[PATCH] D30773: Make git-clang-format python 3 compatible
Kim Gräsman via Phabricator via cfe-commits
cfe-commits at lists.llvm.org
Thu Mar 9 00:16:54 PST 2017
kimgr added a comment.
Some nits from a Python3 hacker.
================
Comment at: tools/clang-format/git-clang-format:143
for filename in ignored_files:
- print ' ', filename
+ print(' ', filename)
if changed_lines:
----------------
I find `print('template', tail)` surprising in Python3, but it could be because we don't use it in our local standards. I'd jump immediately to formatting to make this 2/3-compatible:
print(' %s' % filename)
or in this case maybe just join the strings:
print(' ' + filename)
================
Comment at: tools/clang-format/git-clang-format:323
allowed_extensions = frozenset(allowed_extensions)
- for filename in dictionary.keys():
+ for filename in list(dictionary.keys()):
base_ext = filename.rsplit('.', 1)
----------------
This should not be necessary for iteration -- in Python3 it returns a generator instead of a list, but generators can be iterated.
================
Comment at: tools/clang-format/git-clang-format:491
if unstaged_files:
- print >>sys.stderr, ('The following files would be modified but '
- 'have unstaged changes:')
- print >>sys.stderr, unstaged_files
- print >>sys.stderr, 'Please commit, stage, or stash them first.'
+ print(('The following files would be modified but '
+ 'have unstaged changes:'), file=sys.stderr)
----------------
No need for parentheses around the string
================
Comment at: tools/clang-format/git-clang-format:492
+ print(('The following files would be modified but '
+ 'have unstaged changes:'), file=sys.stderr)

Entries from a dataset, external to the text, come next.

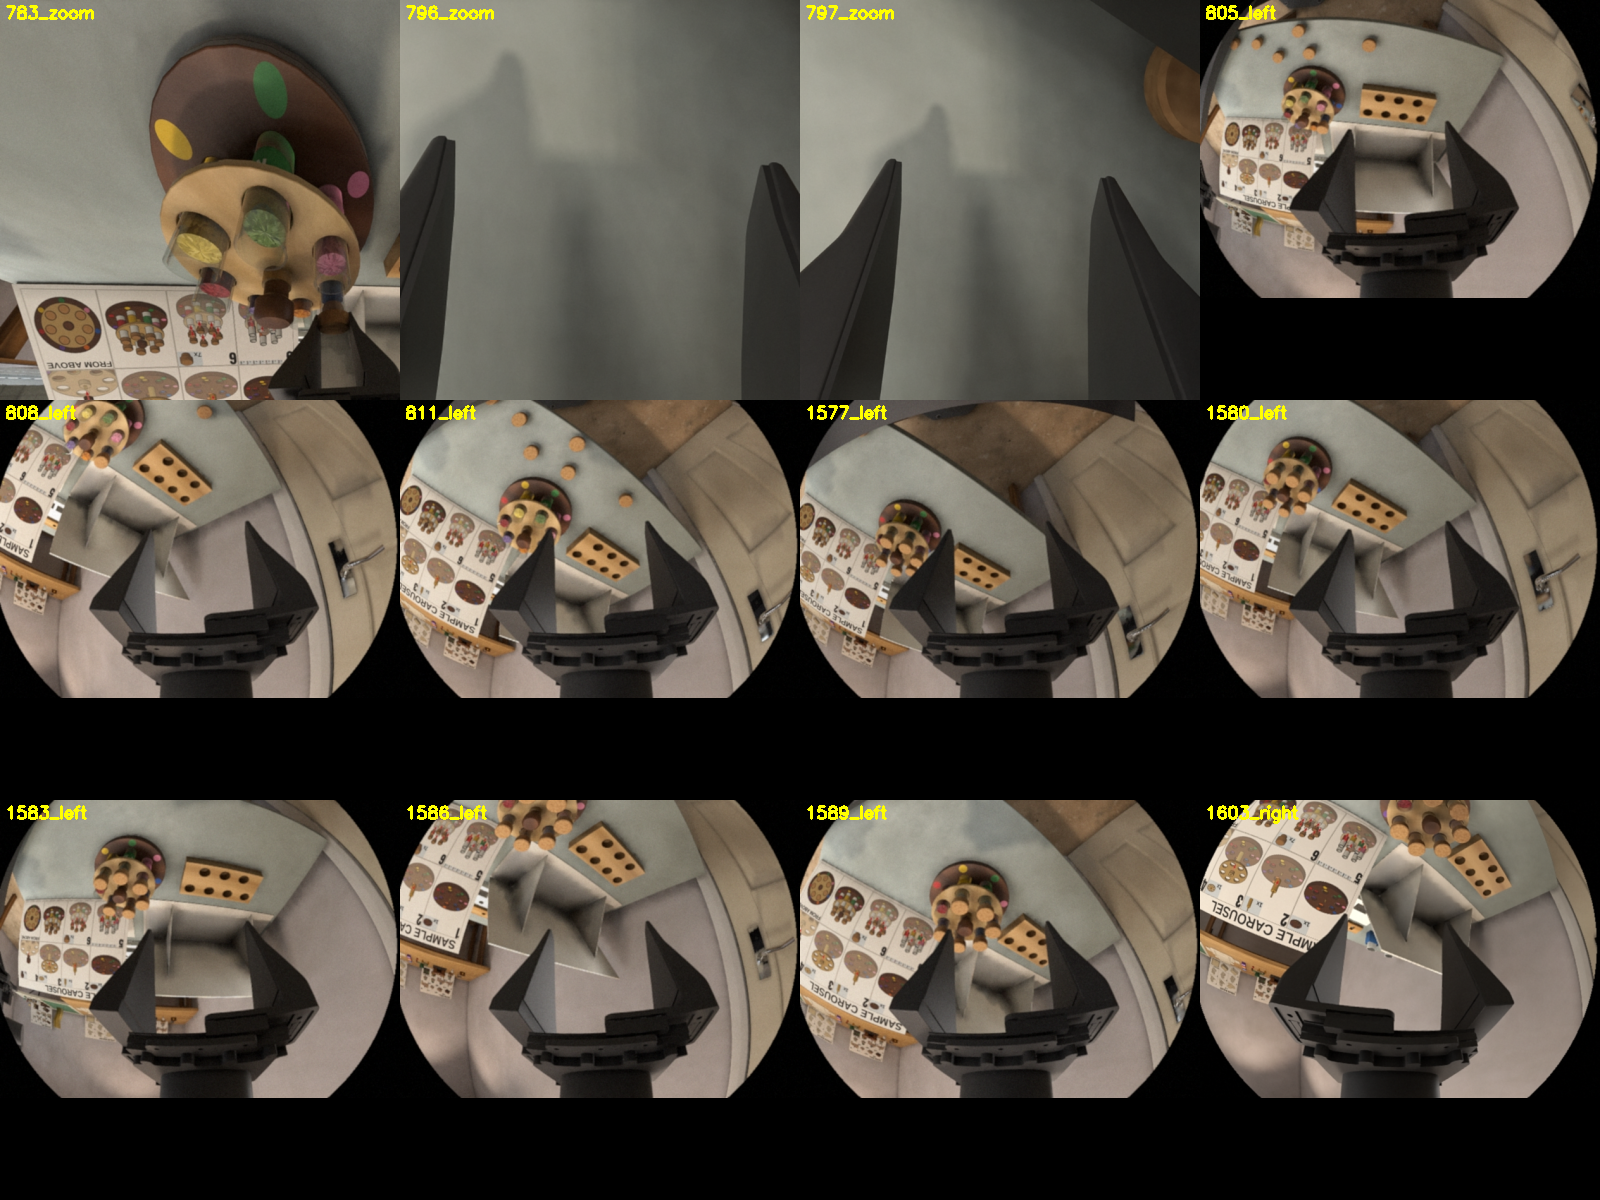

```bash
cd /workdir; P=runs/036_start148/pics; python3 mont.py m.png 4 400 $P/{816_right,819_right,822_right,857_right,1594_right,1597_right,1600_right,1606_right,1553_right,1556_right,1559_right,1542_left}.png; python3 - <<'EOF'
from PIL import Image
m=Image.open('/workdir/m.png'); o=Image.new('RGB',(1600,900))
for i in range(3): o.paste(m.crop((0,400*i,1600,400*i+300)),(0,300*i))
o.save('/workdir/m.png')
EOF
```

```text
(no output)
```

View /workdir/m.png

+ print(unstaged_files, file=sys.stderr)
----------------
I wonder if `file=sys.stderr` works with Python 2.7's print statement. Have you tested this with 2.7?
You can use `__future__` to get the print function behavior in 2.7 as well:
http://stackoverflow.com/questions/32032697/how-to-use-from-future-import-print-function
================
Comment at: tools/clang-format/git-clang-format:512-515
+def to_string(bytes):
+ if isinstance(bytes, str):
+ return bytes
+ return to_bytes(bytes)
----------------
This looks wrong -- where does `to_bytes` come from?
I can never get my head around Python2's string/bytes philosophy. In Python3 you would do:
# stdout and stderr are always `bytes`
stdout = stdout.decode('utf-8')
stderr = stderr.decode('utf-8')
(assuming the input *is* utf-8)
Not sure how that plays with Python2, but the current code doesn't look right.